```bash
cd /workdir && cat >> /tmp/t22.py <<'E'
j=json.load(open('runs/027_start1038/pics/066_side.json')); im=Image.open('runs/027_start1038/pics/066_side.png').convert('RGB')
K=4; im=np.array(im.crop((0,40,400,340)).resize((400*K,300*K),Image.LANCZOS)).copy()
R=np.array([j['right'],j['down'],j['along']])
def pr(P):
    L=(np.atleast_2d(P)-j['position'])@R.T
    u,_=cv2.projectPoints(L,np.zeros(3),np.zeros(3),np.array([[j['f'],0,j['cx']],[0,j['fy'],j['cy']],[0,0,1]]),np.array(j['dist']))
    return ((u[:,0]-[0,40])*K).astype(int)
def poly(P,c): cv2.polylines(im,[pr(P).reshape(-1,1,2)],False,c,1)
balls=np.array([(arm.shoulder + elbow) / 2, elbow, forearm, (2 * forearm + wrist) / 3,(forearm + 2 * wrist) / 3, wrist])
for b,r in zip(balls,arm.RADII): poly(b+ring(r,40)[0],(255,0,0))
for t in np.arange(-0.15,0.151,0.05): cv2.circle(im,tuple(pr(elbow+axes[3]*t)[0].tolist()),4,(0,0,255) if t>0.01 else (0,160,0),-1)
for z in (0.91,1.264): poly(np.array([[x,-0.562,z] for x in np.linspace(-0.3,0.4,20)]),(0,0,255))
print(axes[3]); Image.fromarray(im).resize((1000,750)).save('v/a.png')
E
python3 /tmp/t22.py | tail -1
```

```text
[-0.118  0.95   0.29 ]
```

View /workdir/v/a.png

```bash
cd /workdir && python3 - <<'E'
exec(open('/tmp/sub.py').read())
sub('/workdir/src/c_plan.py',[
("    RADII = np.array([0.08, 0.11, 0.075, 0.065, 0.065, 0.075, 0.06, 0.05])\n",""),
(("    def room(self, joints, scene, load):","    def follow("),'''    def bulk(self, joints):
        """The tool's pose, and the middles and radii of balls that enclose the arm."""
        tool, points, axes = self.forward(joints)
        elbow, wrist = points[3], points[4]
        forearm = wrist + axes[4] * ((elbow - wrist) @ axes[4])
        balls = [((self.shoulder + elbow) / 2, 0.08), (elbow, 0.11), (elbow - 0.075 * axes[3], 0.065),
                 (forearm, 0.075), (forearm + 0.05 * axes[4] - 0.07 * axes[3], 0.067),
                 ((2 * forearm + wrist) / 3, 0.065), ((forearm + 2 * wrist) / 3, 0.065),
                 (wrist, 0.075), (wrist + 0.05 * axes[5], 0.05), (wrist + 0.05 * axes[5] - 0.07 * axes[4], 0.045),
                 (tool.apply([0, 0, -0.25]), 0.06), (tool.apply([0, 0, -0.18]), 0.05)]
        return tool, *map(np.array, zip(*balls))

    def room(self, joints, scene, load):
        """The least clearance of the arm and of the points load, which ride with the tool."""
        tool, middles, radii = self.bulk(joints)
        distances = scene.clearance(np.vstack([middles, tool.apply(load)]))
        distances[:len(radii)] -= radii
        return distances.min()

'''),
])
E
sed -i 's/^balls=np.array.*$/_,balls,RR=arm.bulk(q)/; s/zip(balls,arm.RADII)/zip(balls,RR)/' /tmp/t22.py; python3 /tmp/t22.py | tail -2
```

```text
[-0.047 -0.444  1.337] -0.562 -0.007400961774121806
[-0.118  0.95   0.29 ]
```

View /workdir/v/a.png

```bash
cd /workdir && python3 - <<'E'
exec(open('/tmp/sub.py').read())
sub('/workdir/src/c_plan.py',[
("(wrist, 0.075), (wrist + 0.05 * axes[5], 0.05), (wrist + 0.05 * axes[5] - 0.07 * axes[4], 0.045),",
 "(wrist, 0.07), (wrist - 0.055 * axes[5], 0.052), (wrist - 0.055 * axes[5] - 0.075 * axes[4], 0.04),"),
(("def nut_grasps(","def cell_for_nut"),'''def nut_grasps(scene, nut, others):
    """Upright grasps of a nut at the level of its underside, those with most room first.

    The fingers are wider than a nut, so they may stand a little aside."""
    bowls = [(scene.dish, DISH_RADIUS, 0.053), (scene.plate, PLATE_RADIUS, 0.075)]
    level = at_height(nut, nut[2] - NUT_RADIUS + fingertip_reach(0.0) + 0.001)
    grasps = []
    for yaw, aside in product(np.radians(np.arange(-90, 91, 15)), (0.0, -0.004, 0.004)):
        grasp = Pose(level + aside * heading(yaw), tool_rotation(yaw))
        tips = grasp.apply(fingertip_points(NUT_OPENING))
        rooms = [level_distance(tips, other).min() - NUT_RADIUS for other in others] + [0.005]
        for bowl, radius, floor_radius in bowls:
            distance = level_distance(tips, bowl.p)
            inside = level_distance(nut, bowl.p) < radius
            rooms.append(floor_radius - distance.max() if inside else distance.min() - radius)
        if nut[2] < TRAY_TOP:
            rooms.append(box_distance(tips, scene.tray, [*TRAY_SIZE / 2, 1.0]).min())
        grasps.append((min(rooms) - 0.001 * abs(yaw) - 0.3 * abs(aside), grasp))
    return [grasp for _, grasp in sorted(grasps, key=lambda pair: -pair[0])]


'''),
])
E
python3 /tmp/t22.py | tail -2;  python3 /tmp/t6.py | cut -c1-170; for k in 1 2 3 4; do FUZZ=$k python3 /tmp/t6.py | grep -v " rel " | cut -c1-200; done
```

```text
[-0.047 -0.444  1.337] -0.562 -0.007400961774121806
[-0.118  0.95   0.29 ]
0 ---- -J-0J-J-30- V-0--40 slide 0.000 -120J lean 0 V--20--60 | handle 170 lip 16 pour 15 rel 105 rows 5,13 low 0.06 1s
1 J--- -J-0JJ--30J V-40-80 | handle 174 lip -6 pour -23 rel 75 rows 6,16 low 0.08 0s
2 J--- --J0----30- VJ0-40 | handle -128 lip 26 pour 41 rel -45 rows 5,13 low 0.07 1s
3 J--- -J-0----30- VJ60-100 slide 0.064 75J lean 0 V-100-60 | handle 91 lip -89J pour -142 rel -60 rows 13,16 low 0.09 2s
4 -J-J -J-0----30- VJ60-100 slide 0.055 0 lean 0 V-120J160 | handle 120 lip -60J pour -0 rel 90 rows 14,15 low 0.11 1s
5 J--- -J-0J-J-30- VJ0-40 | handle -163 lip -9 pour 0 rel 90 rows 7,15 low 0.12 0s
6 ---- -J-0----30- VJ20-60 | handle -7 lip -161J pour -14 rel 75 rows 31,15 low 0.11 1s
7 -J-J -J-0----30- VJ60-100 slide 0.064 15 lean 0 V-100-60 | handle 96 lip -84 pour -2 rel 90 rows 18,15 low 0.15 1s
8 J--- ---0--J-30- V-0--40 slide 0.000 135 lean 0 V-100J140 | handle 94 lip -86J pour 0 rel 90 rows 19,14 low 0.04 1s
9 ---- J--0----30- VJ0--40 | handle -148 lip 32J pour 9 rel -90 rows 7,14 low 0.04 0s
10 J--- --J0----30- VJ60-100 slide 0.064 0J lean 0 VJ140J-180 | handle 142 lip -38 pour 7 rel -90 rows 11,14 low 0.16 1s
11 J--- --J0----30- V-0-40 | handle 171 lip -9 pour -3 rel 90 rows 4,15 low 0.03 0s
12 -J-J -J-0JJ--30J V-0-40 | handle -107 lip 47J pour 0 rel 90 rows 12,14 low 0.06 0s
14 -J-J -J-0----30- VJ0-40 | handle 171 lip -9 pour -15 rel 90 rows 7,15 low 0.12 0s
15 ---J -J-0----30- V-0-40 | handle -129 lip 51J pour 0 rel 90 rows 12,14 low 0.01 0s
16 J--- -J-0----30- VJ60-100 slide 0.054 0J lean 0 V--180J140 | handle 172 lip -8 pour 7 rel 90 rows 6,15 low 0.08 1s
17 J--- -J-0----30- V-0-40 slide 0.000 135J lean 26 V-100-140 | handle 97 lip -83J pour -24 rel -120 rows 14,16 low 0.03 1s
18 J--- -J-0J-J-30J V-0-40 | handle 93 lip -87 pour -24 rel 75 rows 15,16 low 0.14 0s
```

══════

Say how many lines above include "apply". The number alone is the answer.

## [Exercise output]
3